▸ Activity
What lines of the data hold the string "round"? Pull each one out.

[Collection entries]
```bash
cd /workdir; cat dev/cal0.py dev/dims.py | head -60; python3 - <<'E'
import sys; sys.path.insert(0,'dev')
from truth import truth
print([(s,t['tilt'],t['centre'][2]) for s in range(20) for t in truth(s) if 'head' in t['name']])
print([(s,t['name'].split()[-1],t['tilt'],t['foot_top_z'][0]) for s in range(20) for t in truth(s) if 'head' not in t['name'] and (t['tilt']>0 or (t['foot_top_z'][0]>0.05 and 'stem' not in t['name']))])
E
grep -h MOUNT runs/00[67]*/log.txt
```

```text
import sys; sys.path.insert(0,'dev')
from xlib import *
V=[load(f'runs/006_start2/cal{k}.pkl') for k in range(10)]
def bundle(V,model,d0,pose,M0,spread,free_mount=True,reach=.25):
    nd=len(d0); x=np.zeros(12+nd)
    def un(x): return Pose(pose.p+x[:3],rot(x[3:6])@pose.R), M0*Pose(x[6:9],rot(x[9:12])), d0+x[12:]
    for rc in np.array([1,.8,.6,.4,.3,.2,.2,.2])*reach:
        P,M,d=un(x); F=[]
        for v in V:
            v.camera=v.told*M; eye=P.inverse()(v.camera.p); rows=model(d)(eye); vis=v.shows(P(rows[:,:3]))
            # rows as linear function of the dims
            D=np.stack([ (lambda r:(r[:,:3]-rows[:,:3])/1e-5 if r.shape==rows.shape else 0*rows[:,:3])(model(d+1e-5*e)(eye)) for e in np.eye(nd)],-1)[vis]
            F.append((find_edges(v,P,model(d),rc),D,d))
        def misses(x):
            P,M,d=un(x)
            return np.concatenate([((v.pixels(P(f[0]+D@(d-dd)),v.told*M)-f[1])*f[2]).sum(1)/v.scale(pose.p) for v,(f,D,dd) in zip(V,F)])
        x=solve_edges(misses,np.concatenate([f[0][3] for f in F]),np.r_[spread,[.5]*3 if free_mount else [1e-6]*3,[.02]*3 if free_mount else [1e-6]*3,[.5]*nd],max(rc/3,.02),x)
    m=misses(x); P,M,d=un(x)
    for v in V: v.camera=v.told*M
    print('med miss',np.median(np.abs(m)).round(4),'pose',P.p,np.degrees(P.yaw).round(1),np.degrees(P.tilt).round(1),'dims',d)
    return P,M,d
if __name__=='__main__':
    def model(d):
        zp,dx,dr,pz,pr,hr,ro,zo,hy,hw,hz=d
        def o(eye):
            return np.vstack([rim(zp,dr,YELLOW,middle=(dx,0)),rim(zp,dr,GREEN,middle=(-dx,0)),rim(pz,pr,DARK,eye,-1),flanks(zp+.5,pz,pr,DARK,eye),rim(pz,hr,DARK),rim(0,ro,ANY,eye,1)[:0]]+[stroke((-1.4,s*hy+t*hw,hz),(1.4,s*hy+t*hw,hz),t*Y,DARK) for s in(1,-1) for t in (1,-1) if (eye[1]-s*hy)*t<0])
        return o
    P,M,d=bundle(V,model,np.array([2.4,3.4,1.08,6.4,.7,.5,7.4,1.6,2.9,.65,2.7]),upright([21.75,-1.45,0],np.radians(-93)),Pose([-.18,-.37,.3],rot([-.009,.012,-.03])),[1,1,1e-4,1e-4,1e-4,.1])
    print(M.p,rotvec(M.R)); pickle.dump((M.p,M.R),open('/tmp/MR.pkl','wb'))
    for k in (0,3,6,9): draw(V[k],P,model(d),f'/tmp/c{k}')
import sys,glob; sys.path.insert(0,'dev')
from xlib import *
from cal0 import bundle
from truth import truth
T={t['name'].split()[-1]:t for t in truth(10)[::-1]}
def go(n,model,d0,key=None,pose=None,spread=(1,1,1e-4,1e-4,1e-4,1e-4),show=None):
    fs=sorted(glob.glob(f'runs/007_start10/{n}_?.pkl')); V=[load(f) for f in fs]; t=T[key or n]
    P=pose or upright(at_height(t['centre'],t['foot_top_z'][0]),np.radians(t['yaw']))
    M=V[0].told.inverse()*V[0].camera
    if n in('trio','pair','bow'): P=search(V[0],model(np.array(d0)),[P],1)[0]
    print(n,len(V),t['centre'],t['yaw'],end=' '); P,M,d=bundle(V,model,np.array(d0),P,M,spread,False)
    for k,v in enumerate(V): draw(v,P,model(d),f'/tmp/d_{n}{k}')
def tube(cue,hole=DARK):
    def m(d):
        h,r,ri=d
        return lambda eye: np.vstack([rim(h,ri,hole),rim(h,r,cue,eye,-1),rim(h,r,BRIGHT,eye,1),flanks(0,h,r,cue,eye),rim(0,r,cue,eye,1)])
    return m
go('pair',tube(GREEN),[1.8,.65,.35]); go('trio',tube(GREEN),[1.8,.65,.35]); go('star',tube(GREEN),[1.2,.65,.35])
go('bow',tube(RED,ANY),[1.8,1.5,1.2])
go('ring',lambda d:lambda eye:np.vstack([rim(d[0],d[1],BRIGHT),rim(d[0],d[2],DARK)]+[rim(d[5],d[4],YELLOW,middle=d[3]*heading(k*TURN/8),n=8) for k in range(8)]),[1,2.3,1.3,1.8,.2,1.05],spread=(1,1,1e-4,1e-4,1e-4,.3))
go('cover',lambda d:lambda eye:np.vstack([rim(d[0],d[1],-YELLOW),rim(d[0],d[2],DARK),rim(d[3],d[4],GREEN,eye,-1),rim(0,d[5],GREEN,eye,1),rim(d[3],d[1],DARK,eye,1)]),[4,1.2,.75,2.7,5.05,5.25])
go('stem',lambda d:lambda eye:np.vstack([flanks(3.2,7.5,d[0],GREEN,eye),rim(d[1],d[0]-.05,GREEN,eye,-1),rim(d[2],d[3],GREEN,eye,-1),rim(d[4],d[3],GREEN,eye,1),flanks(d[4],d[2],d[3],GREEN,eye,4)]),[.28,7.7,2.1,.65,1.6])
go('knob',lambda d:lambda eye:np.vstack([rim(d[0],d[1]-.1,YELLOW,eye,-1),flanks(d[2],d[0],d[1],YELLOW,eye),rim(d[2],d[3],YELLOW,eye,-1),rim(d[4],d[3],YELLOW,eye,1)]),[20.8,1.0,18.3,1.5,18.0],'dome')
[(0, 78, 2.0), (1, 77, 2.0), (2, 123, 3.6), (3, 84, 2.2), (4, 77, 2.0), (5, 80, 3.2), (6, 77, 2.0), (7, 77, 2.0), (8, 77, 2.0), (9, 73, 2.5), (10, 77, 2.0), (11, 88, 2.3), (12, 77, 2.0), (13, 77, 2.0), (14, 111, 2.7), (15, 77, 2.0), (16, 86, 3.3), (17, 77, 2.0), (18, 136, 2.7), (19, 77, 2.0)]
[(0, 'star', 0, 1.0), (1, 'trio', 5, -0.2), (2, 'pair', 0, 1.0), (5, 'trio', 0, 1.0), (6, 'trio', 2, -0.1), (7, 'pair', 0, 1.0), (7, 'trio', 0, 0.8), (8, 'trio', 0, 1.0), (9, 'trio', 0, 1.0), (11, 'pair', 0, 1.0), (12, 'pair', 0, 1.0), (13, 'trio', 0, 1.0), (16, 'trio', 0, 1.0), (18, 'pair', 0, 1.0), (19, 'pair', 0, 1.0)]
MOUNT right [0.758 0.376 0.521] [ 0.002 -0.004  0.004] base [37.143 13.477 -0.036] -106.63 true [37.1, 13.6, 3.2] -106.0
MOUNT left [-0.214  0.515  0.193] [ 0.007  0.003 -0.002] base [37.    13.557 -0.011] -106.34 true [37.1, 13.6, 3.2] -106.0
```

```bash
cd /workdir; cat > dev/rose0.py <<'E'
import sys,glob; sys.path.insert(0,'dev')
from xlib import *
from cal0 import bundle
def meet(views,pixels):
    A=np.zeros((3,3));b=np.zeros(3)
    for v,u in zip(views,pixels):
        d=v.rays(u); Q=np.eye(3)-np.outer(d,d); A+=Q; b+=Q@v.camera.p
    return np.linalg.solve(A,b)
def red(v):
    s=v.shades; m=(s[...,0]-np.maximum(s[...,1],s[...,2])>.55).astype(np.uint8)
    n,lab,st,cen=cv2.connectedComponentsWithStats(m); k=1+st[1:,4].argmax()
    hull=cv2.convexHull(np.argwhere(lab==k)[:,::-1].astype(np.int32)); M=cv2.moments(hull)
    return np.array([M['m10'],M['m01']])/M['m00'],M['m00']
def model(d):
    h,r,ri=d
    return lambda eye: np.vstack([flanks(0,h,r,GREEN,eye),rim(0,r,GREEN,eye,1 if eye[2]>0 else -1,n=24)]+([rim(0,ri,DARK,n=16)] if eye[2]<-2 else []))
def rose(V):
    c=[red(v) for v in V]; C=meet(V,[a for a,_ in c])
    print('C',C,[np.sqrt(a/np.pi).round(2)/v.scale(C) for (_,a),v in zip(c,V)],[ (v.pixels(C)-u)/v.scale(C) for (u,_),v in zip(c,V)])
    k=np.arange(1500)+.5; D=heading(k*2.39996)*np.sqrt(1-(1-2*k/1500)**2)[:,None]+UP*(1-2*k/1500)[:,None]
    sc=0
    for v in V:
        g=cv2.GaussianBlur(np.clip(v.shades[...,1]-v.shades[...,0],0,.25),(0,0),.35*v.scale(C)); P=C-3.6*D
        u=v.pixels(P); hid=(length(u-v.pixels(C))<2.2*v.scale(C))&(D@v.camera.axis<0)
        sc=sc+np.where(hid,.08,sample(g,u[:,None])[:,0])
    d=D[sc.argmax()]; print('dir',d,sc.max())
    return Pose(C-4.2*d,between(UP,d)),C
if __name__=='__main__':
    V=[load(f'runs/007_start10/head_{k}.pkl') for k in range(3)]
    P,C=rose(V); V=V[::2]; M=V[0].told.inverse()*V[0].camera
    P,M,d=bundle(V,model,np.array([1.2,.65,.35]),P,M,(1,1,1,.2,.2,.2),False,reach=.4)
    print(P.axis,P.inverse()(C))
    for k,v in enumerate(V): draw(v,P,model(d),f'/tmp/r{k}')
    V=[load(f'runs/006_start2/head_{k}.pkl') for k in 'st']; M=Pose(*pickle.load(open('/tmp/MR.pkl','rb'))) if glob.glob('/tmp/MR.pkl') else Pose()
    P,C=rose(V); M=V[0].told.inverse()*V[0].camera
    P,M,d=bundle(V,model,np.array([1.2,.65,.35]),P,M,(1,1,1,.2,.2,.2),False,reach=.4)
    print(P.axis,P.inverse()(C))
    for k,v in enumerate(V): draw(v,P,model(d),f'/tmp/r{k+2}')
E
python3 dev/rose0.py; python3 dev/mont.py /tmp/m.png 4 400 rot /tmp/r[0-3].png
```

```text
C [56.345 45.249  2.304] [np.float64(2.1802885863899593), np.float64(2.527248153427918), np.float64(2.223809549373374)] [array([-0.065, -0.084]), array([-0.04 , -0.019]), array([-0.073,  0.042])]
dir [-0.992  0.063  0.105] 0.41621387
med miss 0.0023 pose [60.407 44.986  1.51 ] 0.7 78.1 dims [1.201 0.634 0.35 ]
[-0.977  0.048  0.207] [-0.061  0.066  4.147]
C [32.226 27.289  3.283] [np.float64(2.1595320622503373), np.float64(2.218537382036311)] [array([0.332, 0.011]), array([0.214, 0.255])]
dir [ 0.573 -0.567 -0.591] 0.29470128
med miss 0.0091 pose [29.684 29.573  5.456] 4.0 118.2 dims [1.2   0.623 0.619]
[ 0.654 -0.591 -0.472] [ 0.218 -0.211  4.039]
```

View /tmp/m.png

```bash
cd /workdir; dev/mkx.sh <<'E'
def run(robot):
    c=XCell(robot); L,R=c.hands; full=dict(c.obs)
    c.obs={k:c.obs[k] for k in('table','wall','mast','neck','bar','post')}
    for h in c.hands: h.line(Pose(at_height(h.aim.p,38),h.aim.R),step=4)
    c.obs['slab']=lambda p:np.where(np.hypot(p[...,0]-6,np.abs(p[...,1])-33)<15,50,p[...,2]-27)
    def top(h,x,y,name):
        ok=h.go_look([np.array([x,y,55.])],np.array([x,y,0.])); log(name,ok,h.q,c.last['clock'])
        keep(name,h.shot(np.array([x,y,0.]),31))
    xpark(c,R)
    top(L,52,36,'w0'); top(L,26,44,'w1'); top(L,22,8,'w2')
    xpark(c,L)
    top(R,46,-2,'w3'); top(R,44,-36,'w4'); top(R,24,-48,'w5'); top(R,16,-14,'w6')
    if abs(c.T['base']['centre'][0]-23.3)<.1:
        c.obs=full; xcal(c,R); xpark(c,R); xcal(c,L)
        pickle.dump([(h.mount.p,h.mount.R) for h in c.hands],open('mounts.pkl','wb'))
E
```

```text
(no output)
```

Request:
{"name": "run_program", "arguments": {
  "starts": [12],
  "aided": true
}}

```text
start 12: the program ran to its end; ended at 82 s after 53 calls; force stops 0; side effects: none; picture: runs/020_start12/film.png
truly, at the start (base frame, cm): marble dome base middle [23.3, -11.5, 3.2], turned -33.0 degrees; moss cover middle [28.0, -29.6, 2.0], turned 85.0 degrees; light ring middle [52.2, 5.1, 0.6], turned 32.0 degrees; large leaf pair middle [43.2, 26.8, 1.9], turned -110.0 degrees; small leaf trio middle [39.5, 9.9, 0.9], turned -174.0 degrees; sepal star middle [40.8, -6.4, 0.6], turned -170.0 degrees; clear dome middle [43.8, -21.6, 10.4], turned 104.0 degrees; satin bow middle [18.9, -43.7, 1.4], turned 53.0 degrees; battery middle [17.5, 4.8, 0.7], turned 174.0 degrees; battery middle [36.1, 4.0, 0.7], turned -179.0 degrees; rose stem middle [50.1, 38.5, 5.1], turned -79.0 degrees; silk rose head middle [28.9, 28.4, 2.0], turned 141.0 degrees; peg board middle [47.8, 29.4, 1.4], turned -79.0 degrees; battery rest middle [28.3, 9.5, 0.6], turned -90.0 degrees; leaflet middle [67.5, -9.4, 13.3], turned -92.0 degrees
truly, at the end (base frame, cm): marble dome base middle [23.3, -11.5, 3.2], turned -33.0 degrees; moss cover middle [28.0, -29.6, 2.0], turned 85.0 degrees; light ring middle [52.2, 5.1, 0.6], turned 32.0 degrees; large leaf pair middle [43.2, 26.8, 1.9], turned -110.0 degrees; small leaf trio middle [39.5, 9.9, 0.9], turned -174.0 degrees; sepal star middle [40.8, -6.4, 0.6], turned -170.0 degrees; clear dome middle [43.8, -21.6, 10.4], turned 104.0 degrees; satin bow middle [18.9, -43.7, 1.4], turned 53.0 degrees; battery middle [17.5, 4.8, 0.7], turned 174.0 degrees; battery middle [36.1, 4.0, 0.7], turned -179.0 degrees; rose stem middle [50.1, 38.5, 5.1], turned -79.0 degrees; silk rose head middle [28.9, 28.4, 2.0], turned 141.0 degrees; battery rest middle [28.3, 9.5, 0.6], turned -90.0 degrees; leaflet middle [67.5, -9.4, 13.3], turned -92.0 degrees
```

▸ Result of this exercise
    print('med miss',np.median(np.abs(m)).round(4),'pose',P.p,np.degrees(P.yaw).round(1),np.degrees(P.tilt).round(1),'dims',d)
    print('C',C,[np.sqrt(a/np.pi).round(2)/v.scale(C) for (_,a),v in zip(c,V)],[ (v.pixels(C)-u)/v.scale(C) for (u,_),v in zip(c,V)])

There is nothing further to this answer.